According to American Century, the result is an active, high-conviction approach that seeks to deliver superior risk-adjusted returns over a full market cycle.
“AEMB offers investors compelling yield opportunities,” said Rosenberg. “However, it also provides access to a growing part of the global economy through a meaningful asset class where debt issuance has outpaced developed markets and offers diversification to traditional US stocks and bonds.”
The ETF has an expense ratio of 0.39%. Distributions are sent to investors on a monthly basis.
Multi-sector income
The American Century Multisector Income ETF is co-managed by Charles Tan, Senior Vice President and co-CIO of Global Fixed Income; Jason Greenblath, Vice President and senior portfolio manager; and Jeff Houston, Vice President and senior portfolio manager.
The fund aims to deliver consistent income throughout the market cycle by dynamically investing across several fixed income sectors globally including investment-grade corporate, high-yield corporate, emerging market debt, and securitized bonds. The ETF has no average maturity or duration limitations, and up to two-thirds of the portfolio may be allocated to non-investment-grade securities.

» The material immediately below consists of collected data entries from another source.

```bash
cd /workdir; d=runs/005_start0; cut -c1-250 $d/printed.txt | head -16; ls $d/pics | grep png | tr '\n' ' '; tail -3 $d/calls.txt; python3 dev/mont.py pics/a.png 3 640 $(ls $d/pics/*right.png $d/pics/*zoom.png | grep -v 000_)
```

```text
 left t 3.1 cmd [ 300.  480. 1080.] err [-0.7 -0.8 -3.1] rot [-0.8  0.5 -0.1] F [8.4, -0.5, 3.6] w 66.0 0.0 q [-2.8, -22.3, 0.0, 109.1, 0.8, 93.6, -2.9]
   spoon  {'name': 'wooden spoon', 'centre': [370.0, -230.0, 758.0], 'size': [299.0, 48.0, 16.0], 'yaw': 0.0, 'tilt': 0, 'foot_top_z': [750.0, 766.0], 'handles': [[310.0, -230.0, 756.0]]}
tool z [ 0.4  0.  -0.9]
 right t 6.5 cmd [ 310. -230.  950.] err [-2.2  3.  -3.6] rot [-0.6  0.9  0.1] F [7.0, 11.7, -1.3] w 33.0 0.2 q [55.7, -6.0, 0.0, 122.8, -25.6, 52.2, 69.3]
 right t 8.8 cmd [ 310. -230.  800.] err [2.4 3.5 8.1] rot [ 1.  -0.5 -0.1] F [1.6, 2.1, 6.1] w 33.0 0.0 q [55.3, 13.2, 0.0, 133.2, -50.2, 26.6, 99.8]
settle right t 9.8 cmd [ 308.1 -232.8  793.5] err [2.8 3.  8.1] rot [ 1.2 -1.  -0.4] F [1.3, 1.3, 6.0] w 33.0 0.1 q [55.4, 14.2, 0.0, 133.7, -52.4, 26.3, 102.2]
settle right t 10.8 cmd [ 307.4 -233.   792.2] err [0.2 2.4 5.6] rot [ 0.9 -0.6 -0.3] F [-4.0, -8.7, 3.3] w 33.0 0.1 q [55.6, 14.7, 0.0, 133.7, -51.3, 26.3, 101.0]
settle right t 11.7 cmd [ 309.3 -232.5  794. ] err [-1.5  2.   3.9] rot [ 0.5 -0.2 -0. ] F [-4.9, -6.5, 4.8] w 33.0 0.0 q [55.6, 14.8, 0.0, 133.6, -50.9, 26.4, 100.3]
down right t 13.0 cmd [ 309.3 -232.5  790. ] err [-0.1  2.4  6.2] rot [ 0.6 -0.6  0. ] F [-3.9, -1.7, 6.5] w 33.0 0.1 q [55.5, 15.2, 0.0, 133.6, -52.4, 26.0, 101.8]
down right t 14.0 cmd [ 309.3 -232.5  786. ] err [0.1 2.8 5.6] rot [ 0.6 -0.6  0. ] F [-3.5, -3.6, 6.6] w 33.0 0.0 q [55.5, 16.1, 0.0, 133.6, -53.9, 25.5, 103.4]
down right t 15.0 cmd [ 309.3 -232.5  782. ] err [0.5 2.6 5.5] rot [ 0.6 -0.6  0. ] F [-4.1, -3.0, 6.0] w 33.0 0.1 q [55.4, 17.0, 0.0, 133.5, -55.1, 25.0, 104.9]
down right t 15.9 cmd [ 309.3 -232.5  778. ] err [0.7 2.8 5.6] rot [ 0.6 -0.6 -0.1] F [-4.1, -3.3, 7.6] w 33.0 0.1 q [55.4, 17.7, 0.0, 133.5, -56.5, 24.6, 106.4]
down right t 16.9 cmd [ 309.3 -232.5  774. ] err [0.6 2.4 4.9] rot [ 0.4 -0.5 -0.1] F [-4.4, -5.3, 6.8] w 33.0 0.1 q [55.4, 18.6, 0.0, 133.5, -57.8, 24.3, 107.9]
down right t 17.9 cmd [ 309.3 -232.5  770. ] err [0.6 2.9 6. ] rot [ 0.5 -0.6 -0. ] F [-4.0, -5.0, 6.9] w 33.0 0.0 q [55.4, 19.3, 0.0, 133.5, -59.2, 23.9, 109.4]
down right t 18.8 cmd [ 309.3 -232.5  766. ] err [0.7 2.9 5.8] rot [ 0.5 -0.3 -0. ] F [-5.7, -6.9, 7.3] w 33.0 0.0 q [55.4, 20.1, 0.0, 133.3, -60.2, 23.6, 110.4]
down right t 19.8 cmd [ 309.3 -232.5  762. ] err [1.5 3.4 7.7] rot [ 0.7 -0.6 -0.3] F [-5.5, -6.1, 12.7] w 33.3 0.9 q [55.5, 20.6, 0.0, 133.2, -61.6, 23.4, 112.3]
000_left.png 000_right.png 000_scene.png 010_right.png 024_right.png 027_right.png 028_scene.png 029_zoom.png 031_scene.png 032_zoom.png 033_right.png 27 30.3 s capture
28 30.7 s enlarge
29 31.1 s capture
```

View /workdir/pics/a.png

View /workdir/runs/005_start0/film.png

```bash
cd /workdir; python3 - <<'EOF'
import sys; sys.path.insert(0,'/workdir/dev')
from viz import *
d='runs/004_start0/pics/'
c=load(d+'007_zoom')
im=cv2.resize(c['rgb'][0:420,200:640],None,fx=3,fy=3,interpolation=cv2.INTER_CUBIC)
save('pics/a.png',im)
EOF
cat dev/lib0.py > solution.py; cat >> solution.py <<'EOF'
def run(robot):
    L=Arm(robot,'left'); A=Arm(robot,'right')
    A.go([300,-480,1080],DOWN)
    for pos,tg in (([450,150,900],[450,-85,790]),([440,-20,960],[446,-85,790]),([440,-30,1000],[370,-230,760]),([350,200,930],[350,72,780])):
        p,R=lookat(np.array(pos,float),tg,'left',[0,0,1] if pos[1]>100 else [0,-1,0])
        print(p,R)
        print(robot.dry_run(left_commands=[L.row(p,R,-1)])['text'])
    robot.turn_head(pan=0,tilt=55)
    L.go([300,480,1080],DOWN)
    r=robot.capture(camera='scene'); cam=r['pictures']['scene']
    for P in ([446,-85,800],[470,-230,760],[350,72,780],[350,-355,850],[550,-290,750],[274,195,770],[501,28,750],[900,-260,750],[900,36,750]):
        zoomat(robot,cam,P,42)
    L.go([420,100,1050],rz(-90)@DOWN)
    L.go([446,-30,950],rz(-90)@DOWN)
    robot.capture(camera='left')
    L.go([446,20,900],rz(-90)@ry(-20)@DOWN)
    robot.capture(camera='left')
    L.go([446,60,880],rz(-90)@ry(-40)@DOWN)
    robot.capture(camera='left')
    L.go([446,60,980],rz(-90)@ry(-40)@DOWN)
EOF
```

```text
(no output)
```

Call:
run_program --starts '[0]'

The portfolio managers use a sector rotation approach that integrates proprietary fundamental research and quantitative model inputs, such as economic activity, inflation and monetary policy, and technical analysis of relative value among various sectors.
Security selection is then driven by fundamental, bottom-up analysis to assess relative value and creditworthiness among issuers.
“We think MUSI is a potential solution for income-oriented investors as they continue to search for yield in this ‘lower-for-longer’ environment,” added Rosenberg.
The ETF’s expense ratio is 0.35%. Distributions are made monthly.